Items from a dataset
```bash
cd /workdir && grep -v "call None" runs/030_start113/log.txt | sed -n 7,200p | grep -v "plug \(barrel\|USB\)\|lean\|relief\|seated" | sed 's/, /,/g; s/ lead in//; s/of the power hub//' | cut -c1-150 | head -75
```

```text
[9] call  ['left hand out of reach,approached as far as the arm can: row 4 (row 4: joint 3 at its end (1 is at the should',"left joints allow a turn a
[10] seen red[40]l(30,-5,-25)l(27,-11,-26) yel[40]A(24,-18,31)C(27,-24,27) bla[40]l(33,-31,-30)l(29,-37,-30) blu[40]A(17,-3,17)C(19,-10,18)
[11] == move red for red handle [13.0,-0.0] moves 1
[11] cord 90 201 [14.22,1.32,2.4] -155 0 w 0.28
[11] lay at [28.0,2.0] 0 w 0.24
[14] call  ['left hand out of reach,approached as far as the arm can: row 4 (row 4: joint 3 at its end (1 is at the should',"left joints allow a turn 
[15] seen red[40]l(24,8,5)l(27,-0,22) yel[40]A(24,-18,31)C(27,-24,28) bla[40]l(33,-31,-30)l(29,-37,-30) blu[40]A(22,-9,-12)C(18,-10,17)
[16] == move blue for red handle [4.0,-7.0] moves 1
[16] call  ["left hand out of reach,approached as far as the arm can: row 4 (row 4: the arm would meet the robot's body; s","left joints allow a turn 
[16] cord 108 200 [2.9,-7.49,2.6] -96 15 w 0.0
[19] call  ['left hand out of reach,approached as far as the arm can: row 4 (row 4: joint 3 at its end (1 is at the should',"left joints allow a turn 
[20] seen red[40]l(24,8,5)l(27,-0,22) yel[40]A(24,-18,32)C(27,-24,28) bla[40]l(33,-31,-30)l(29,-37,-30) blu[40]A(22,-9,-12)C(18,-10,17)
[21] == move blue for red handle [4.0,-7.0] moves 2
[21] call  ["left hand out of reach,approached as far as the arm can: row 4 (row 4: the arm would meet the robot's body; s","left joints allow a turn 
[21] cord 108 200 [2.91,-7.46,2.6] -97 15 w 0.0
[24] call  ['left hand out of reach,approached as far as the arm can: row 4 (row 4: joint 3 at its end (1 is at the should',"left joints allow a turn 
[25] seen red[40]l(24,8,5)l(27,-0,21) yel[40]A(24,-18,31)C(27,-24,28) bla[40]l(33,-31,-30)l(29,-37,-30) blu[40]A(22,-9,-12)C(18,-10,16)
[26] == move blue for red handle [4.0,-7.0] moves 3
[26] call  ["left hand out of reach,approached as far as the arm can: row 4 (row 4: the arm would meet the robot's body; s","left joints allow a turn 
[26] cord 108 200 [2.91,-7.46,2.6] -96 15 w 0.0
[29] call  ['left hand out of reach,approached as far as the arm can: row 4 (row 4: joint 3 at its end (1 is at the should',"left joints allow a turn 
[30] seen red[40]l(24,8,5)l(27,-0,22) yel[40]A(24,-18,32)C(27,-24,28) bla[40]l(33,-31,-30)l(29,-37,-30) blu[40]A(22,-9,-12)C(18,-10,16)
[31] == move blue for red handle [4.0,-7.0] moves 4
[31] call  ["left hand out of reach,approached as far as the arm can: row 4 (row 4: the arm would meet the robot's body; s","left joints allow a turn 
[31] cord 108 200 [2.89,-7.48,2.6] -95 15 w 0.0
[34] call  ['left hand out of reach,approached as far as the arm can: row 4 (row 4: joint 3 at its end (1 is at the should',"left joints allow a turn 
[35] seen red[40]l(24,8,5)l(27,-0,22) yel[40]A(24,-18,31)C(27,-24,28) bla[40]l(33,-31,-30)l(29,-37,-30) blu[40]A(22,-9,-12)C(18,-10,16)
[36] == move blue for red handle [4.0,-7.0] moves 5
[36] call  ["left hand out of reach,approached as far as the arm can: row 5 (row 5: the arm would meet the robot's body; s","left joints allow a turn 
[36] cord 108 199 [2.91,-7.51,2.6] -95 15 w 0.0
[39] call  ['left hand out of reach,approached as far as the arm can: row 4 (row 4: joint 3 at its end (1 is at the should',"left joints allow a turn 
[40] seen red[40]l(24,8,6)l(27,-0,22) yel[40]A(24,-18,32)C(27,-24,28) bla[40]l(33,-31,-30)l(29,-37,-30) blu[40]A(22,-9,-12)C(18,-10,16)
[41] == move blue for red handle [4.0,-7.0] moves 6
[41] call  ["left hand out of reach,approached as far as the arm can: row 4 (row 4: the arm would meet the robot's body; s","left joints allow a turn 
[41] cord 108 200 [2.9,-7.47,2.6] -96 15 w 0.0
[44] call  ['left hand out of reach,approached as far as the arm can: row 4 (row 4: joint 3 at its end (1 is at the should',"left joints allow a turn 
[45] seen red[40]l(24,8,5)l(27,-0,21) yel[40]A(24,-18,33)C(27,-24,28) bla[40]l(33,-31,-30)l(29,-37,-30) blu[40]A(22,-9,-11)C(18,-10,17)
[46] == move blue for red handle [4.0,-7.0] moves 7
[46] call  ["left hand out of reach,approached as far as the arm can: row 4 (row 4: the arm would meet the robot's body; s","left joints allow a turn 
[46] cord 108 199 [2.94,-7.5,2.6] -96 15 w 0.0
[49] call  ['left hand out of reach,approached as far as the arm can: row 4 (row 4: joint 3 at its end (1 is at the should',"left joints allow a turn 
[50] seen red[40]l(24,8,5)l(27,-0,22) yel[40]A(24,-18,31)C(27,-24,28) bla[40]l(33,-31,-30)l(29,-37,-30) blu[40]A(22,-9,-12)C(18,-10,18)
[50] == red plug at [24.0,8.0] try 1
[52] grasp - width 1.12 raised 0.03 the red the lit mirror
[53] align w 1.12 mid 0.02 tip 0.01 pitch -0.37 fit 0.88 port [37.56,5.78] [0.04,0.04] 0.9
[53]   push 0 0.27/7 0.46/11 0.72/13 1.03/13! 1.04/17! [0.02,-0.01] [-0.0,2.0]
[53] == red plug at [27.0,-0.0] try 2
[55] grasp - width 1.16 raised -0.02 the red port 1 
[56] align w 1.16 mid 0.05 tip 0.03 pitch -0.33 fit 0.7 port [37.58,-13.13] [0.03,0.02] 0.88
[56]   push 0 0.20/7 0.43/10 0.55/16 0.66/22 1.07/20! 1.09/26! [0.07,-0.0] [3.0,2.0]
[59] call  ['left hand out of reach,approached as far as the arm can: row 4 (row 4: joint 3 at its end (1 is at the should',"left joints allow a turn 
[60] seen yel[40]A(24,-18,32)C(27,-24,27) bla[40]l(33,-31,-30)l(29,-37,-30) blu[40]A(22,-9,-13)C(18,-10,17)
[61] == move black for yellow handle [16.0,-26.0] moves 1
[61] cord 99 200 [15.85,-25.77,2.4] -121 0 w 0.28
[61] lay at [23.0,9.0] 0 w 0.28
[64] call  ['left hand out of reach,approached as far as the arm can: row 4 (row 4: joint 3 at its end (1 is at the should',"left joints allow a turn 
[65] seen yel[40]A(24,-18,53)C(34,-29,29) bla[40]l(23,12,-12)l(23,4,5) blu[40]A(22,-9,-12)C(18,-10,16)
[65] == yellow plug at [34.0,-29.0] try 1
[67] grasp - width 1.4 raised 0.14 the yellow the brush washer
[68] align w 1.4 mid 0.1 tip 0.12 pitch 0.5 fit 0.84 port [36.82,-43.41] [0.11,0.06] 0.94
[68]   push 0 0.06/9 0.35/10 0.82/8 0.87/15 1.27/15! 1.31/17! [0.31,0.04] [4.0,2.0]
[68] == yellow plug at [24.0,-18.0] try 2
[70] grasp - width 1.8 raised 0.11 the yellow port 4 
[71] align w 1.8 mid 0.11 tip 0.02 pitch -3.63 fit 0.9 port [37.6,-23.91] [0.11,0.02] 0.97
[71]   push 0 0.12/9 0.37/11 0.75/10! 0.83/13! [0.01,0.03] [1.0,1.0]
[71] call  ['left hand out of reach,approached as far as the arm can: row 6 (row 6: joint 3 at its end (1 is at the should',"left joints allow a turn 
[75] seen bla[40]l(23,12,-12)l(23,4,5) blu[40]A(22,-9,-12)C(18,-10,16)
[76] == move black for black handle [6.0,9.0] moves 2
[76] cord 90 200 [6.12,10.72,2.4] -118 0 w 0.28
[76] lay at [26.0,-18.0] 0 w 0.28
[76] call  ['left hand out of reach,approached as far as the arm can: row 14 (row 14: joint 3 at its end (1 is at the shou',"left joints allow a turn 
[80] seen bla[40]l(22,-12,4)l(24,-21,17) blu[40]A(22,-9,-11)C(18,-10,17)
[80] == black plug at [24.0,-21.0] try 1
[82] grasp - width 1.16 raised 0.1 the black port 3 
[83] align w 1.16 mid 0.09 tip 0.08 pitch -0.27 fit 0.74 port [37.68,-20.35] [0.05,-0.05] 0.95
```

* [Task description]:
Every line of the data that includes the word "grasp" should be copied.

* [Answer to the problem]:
[52] grasp - width 1.12 raised 0.03 the red the lit mirror
[55] grasp - width 1.16 raised -0.02 the red port 1 
[67] grasp - width 1.4 raised 0.14 the yellow the brush washer
[70] grasp - width 1.8 raised 0.11 the yellow port 4 
[82] grasp - width 1.16 raised 0.1 the black port 3 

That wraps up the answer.